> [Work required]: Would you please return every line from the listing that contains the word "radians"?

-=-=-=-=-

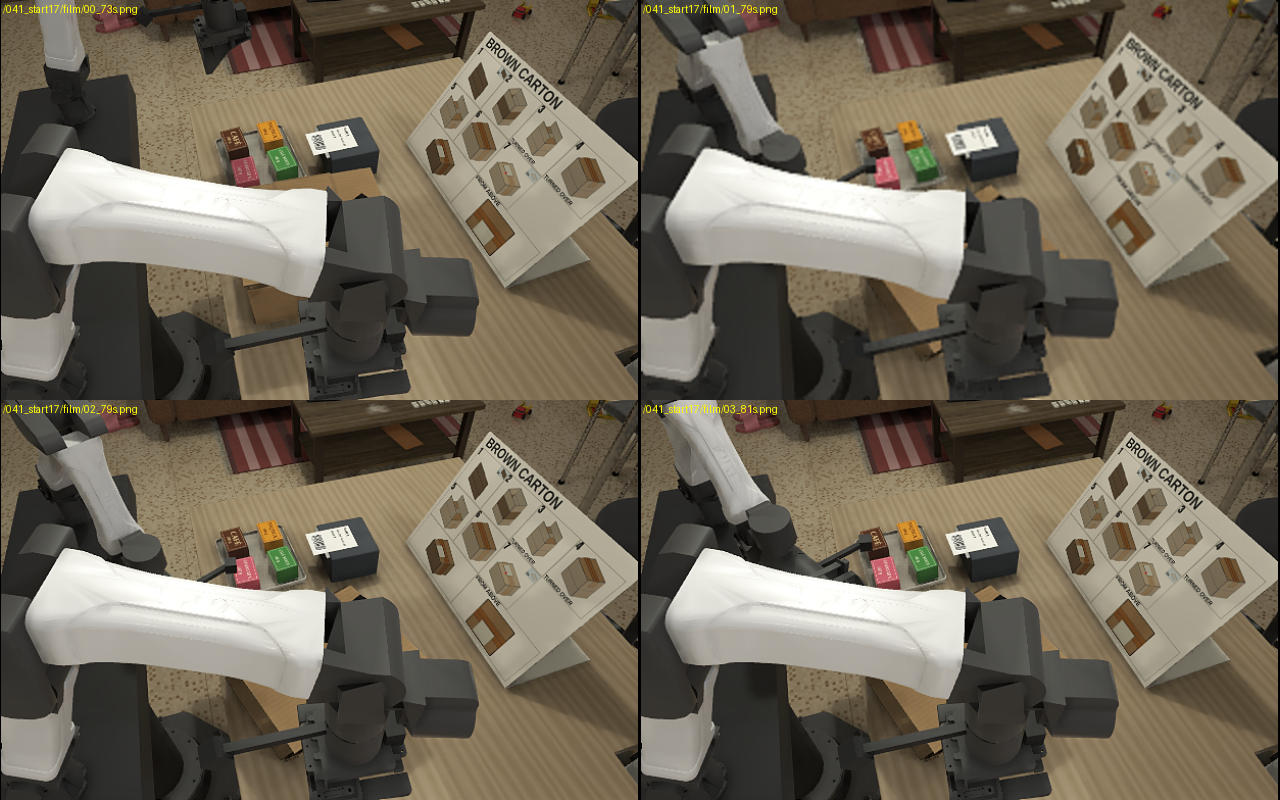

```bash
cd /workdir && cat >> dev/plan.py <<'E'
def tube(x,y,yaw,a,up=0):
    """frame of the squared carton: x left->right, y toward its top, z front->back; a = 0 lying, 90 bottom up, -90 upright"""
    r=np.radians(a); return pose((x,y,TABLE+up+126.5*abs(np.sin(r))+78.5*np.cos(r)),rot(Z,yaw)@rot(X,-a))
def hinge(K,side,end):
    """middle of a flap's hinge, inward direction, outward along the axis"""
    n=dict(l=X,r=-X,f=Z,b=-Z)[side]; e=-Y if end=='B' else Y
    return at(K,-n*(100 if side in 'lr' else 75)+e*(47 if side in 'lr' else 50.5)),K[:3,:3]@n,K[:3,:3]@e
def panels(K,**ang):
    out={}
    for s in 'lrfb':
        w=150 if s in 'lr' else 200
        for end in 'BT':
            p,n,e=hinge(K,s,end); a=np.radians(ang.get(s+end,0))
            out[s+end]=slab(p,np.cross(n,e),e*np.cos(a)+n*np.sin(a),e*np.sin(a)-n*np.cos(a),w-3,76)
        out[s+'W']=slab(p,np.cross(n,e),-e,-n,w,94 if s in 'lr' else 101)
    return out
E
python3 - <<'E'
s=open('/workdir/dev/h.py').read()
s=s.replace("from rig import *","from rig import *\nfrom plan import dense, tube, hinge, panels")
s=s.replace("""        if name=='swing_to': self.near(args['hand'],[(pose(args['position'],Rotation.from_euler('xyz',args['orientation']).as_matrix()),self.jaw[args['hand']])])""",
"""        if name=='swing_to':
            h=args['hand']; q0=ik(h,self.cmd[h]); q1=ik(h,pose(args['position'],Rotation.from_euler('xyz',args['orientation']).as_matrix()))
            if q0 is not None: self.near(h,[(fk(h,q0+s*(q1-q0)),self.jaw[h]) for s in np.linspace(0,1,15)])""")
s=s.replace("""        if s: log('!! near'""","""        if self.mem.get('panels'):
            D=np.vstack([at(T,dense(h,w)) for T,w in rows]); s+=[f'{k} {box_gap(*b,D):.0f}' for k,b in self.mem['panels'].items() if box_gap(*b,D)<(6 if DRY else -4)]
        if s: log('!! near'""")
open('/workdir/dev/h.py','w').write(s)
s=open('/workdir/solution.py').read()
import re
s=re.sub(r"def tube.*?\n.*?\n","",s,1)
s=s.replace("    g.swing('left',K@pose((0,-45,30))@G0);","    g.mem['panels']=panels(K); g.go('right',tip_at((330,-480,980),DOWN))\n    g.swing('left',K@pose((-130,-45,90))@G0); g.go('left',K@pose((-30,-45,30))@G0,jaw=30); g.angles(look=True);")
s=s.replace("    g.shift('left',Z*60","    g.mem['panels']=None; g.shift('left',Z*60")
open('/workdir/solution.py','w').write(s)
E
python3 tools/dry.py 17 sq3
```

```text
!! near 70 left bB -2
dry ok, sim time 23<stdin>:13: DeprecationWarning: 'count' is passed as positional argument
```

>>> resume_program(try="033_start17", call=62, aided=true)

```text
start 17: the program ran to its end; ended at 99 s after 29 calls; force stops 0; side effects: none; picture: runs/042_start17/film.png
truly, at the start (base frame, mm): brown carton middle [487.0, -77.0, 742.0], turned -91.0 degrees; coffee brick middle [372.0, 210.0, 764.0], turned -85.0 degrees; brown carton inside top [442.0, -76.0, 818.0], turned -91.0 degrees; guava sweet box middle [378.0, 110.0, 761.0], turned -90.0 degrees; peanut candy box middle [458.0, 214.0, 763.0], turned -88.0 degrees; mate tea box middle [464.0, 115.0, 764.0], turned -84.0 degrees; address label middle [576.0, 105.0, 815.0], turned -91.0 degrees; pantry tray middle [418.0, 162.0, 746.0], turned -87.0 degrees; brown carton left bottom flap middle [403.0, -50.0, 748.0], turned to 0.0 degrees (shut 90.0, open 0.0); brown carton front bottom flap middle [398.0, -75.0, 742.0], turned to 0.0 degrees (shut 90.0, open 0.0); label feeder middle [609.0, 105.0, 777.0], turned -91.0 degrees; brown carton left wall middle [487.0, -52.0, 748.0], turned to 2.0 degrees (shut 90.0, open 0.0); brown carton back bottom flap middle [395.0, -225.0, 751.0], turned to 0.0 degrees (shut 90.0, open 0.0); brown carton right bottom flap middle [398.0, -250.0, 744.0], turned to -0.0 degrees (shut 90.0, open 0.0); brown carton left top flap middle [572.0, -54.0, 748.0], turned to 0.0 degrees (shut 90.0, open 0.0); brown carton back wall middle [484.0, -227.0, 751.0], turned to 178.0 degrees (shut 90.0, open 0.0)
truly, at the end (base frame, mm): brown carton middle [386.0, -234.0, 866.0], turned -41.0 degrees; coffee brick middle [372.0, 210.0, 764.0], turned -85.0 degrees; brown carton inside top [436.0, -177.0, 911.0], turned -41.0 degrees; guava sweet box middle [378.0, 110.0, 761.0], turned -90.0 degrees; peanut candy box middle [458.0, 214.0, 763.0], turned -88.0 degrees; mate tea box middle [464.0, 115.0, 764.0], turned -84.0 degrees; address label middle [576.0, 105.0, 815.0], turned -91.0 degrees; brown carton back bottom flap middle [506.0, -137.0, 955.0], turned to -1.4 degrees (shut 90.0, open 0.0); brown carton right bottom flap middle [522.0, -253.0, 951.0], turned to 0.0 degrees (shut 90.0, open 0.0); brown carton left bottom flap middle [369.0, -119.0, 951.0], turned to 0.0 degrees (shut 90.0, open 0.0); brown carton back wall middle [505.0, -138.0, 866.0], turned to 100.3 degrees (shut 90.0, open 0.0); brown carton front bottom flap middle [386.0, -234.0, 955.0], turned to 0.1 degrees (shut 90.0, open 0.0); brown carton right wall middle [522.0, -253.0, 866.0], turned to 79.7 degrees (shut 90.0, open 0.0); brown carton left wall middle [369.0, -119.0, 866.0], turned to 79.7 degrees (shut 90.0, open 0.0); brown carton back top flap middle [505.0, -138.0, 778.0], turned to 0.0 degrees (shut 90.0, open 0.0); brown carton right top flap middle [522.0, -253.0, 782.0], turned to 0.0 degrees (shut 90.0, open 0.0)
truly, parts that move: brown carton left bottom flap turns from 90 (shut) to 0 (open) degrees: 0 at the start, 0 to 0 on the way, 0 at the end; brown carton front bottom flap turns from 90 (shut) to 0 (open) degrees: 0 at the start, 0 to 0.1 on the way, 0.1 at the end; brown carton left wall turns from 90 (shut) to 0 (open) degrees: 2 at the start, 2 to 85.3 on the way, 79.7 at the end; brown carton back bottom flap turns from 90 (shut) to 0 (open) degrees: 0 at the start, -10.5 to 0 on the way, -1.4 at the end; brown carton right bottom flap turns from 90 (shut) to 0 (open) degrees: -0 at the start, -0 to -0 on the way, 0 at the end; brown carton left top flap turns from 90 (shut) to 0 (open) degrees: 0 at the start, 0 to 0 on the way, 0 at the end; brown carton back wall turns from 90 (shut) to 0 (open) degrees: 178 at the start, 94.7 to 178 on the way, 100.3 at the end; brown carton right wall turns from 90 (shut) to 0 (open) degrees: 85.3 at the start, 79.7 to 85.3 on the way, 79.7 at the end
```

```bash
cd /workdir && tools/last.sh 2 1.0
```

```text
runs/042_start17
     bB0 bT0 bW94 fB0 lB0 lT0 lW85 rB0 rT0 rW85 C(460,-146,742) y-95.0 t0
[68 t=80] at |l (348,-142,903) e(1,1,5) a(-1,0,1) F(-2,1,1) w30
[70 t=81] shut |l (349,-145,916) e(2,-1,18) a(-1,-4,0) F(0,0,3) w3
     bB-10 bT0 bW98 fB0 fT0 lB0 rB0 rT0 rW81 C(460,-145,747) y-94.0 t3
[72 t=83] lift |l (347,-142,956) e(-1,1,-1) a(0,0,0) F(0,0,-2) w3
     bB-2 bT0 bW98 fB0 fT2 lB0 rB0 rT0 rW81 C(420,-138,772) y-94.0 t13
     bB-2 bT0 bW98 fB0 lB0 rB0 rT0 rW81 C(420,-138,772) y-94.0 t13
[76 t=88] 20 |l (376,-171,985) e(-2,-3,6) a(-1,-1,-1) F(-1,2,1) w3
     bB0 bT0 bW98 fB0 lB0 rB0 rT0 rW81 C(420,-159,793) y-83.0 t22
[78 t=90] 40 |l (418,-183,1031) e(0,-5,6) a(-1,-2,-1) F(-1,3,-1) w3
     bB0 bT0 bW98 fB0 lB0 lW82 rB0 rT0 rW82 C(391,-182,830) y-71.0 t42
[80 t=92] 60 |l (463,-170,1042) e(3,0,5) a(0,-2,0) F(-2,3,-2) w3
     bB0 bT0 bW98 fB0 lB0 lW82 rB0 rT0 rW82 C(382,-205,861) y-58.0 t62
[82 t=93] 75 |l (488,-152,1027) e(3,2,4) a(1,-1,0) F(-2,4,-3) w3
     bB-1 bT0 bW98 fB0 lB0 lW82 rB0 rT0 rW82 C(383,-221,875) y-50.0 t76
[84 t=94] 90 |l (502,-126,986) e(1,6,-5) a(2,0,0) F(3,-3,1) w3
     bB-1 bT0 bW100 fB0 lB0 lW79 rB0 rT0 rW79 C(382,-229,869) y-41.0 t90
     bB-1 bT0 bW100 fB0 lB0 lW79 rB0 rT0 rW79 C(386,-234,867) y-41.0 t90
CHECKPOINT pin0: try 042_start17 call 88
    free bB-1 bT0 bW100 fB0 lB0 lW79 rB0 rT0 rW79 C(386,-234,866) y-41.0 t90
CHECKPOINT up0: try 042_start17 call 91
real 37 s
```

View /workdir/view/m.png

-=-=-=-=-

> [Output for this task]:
    r=np.radians(a); return pose((x,y,TABLE+up+126.5*abs(np.sin(r))+78.5*np.cos(r)),rot(Z,yaw)@rot(X,-a))
            p,n,e=hinge(K,s,end); a=np.radians(ang.get(s+end,0))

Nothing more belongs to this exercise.